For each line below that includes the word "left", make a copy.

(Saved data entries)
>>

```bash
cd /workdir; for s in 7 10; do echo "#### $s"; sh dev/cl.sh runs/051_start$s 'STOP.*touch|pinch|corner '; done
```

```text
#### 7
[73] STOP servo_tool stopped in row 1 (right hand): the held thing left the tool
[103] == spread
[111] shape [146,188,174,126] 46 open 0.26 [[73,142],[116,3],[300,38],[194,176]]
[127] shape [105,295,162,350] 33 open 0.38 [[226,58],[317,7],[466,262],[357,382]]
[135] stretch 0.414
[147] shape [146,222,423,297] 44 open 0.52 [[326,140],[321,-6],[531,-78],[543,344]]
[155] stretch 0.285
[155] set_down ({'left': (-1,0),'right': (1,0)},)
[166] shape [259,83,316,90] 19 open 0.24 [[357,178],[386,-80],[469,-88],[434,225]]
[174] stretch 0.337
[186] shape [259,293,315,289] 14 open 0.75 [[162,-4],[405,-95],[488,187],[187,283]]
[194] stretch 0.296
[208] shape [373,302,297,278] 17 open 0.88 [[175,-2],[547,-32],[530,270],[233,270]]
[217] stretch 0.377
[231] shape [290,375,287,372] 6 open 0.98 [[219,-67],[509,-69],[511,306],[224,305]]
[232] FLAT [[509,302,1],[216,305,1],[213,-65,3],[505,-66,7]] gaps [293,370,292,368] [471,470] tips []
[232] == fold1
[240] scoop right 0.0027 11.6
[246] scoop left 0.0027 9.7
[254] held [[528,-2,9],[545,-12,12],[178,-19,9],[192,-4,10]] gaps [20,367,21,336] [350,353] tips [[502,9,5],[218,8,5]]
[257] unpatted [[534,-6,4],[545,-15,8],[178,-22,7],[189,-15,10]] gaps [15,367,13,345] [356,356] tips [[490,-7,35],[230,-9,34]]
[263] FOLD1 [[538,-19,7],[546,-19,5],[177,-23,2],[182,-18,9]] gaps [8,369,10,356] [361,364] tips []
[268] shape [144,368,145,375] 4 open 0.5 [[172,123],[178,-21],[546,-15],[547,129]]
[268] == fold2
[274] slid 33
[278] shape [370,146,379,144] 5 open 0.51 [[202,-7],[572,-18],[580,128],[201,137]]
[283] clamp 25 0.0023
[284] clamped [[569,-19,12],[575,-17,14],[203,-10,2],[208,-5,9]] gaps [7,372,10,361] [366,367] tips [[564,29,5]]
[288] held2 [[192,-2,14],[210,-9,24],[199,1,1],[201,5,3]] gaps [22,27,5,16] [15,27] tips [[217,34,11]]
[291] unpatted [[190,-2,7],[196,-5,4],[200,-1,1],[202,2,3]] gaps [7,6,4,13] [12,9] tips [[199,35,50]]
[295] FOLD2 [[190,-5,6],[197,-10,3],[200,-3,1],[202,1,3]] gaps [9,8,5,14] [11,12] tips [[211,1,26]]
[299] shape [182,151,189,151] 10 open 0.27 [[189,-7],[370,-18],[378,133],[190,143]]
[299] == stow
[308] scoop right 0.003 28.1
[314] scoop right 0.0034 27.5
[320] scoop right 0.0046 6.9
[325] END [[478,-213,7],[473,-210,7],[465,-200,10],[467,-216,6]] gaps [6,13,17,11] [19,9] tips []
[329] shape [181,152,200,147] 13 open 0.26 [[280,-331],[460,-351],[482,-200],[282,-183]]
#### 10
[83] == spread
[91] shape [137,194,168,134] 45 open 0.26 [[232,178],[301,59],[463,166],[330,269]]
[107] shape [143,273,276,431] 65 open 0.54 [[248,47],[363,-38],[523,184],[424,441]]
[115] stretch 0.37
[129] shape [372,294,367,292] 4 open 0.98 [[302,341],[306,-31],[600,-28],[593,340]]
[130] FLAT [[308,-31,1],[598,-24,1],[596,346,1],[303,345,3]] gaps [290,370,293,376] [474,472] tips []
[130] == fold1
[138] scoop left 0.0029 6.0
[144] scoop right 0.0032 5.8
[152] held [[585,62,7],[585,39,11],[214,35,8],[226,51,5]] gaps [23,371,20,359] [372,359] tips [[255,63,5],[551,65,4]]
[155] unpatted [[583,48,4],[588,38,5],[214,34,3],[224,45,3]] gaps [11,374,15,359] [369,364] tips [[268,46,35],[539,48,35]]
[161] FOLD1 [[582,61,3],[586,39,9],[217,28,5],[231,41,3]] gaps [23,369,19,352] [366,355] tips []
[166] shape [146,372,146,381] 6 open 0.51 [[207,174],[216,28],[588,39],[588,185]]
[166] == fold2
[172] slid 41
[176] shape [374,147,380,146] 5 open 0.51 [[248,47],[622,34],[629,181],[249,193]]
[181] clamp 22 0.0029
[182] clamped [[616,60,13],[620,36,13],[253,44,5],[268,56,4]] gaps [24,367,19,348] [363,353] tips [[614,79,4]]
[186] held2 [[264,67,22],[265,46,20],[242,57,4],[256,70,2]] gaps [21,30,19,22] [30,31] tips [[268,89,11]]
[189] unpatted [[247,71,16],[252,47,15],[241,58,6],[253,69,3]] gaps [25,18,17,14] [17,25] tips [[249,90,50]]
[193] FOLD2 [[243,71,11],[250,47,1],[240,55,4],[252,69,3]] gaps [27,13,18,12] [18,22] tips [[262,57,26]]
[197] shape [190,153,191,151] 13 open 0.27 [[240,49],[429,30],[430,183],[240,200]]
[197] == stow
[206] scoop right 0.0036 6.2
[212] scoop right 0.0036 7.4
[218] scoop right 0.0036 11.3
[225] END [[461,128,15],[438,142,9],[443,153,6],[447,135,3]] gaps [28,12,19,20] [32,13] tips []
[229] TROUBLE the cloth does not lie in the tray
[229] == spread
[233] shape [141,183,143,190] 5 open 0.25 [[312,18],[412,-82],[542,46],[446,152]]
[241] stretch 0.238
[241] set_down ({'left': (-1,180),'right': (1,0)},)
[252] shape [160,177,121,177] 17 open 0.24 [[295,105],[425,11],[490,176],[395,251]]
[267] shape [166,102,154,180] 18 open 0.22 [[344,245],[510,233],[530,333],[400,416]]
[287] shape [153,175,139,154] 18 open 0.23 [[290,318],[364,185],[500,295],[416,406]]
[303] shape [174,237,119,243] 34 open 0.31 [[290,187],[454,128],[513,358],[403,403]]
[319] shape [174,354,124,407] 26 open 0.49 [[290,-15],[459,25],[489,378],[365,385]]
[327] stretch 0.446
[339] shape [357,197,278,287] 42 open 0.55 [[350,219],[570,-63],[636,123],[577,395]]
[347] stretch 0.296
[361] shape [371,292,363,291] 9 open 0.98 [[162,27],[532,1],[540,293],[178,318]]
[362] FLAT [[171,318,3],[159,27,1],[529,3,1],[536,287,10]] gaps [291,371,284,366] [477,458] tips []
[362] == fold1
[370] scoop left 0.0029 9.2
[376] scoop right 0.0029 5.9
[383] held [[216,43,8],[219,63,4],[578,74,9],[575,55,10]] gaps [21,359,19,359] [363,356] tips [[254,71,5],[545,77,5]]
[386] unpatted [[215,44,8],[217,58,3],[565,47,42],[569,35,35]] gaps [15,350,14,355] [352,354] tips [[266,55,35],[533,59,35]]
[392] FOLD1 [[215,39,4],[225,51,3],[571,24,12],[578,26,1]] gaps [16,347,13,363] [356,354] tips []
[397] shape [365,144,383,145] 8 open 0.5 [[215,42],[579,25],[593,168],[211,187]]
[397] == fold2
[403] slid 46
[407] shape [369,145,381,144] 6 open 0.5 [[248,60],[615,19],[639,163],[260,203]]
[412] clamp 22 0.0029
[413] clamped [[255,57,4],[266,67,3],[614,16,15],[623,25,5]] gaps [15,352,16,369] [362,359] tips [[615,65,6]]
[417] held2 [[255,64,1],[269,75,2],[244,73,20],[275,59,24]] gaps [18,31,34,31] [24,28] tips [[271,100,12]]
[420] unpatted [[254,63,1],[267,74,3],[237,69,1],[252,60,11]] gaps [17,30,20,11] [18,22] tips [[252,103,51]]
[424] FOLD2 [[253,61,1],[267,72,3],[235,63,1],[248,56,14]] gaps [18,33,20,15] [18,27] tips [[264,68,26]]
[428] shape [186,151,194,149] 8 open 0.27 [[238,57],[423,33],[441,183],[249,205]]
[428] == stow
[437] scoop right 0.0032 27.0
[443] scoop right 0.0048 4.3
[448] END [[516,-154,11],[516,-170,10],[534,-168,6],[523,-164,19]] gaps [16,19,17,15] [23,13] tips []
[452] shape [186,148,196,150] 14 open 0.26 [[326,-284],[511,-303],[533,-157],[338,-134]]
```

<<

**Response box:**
[73] STOP servo_tool stopped in row 1 (right hand): the held thing left the tool
[155] set_down ({'left': (-1,0),'right': (1,0)},)
[246] scoop left 0.0027 9.7
[138] scoop left 0.0029 6.0
[241] set_down ({'left': (-1,180),'right': (1,0)},)
[370] scoop left 0.0029 9.2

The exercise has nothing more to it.